This Faculty Early Career Development (CAREER) project will focus on creating new methods to model, estimate, and control the movement of legged robots for enabling stable locomotion on dynamic rigid surfaces (DRS) (i.e., surfaces that move and do not deform). While today’s legged robot systems have demonstrated remarkable capabilities in traversing stationary surfaces (e.g., stairs, sand, and grass), legged locomotion on DRS (e.g., ships, aircraft, and trains) is a new robot functionality that has not been addressed. This new functionality will empower legged robots to negotiate complex, dynamic human environments (that are prohibitively challenging for wheeled or tracked robots) to allow them to aid in numerous critical high-risk applications, such as shipboard firefighting and fire suppression and cleaning/disinfection of public transportation vehicles to contain the spread of infectious diseases. Enabling such functionality demands reliable robot estimation and control, which are substantially challenging due to the high complexity of the associated robot behaviors that are hybrid (involving continuous leg-swinging motions and discrete foot-landing events) and subject to the time-varying DRS movement.
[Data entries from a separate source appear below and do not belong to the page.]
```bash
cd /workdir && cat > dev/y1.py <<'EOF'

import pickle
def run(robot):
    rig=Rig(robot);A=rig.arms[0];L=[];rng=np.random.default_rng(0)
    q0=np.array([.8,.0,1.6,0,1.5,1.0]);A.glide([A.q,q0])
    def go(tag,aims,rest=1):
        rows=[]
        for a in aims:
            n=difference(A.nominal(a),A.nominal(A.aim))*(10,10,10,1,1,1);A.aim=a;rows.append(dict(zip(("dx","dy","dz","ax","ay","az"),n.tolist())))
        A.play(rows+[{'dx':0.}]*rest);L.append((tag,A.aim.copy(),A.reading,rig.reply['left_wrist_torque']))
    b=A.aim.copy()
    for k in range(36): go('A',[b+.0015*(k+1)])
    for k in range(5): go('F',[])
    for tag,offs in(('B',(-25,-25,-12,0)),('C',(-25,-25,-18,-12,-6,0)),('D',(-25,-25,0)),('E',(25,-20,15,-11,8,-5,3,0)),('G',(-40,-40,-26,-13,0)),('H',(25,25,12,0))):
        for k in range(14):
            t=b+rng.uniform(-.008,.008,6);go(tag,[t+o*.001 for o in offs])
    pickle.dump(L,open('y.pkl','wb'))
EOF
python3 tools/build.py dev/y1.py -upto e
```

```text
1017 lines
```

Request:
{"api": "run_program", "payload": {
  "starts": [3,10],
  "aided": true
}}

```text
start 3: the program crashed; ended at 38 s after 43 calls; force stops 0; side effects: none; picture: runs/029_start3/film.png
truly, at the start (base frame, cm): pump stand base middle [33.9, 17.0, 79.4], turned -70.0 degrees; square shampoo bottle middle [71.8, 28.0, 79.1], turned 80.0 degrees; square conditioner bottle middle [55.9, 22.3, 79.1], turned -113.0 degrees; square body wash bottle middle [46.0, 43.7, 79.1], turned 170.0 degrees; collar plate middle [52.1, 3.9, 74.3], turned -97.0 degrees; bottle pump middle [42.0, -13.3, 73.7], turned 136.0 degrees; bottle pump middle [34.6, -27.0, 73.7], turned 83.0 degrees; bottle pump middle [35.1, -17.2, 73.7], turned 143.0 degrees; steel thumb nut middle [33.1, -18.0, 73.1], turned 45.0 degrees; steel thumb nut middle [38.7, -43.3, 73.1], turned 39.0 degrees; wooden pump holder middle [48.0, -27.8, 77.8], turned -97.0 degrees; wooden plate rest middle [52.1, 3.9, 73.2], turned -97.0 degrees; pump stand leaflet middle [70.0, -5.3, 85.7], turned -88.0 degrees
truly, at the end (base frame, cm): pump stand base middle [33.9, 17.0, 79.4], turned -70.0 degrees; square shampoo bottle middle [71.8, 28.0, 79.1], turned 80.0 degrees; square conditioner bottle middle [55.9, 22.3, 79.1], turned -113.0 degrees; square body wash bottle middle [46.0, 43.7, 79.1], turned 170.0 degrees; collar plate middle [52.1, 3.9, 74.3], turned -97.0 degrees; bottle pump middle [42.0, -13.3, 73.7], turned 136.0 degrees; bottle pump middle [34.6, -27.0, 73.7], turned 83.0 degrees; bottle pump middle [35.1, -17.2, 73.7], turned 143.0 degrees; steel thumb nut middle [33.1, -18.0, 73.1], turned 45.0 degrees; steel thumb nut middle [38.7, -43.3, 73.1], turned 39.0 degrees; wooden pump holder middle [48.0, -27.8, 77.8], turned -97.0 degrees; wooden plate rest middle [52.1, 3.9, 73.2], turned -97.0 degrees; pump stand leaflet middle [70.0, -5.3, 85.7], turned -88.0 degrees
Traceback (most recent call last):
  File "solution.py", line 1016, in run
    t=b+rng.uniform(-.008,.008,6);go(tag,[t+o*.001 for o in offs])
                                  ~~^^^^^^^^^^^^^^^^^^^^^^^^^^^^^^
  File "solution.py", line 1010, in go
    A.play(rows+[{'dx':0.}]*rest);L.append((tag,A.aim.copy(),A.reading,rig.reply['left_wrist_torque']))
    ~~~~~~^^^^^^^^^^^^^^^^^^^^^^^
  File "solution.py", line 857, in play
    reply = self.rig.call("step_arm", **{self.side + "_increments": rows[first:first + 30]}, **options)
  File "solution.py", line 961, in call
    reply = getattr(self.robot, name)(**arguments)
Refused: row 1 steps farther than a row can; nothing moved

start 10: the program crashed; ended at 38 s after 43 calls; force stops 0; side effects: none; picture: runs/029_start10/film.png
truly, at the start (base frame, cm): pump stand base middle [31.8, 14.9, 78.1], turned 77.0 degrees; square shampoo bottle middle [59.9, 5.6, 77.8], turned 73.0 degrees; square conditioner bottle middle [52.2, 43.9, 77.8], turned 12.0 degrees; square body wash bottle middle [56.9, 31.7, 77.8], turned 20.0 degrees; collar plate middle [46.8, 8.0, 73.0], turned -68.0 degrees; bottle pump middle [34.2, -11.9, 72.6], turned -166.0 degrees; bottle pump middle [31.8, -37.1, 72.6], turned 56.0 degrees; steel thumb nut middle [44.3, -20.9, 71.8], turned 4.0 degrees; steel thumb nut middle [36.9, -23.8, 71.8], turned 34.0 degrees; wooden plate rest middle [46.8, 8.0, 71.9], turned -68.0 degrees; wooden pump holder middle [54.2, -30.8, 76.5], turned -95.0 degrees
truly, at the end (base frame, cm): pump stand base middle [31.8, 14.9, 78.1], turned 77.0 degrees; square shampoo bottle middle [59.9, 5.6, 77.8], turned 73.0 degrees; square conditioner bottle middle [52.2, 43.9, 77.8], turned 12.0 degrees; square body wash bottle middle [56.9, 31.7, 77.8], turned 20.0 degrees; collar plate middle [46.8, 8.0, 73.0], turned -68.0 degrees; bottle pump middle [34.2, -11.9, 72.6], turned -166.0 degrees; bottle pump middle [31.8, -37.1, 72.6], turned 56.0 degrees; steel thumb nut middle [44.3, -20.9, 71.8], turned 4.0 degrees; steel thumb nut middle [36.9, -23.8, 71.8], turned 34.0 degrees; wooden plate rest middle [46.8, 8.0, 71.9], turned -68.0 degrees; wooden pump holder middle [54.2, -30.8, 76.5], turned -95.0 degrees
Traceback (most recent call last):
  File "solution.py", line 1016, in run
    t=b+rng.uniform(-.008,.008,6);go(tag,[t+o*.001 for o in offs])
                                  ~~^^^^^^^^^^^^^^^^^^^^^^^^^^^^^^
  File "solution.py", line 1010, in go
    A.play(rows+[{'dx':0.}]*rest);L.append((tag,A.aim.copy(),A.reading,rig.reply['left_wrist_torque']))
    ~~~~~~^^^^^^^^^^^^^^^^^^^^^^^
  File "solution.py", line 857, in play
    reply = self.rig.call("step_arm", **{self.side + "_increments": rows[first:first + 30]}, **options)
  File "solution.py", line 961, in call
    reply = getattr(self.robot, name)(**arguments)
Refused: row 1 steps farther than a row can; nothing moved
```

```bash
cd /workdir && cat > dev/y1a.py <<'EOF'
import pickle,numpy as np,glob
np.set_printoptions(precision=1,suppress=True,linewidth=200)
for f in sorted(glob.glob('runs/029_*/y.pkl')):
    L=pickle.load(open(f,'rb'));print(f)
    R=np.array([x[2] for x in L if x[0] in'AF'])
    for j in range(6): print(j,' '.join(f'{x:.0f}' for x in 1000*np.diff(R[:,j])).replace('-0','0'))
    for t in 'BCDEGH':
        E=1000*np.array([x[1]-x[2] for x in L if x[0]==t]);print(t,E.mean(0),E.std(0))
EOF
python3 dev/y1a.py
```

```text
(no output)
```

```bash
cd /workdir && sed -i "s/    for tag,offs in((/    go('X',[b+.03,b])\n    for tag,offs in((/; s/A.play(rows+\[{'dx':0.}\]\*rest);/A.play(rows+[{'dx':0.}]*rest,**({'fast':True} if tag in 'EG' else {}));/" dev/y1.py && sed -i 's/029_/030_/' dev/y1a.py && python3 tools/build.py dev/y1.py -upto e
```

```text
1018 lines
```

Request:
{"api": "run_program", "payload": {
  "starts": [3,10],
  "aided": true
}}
The CAREER research program seeks to solve these fundamental problems and lay a foundation for the development of next-generation legged robot systems capable of autonomous navigation on nonstationary surfaces. The CAREER education program will enhance the robotics curriculum at the University of Massachusetts Lowell while engaging diverse groups, including underrepresented undergraduate and graduate students, K-12 students, and the general public, in robotics education and research.
The research goal of the project is to draw upon dynamic modeling, state estimation, feedback control, and theory of hybrid systems to advance the control theory of legged robots in order to realize provably stable legged locomotion on a DRS. To achieve the research goal, four main objectives will be pursued: (i) formulation of a physics-based model that captures the hybrid, time-varying robot dynamics associated with legged locomotion on a DRS; (ii) creation of new methods of designing state estimators that achieve real-time state estimation with convergence guarantees by provably expanding an invariant filtering methodology from continuous systems to hybrid dynamical systems that include legged robots moving on a DRS; (iii) derivation of a Lyapunov-based controller design methodology to produce stable locomotion on a DRS by handling the hybrid, time-varying robot dynamics under uncertainties that reside in both continuous phases and discrete events; and (iv) integration of the modeling, state estimation, and controller design into a model-based framework that provably sustains legged locomotion on a DRS. The project will support the PI to solve major robotics challenges beyond the capabilities of the state of the art, and help establish a long-term career in robotics and control.
This project is supported by the cross-directorate Foundational Research in Robotics program, jointly managed and funded by the Directorates for Engineering (ENG) and Computer and Information Science and Engineering (CISE).
This award reflects NSF's statutory mission and has been deemed worthy of support through evaluation using the Foundation's intellectual merit and broader impacts review criteria.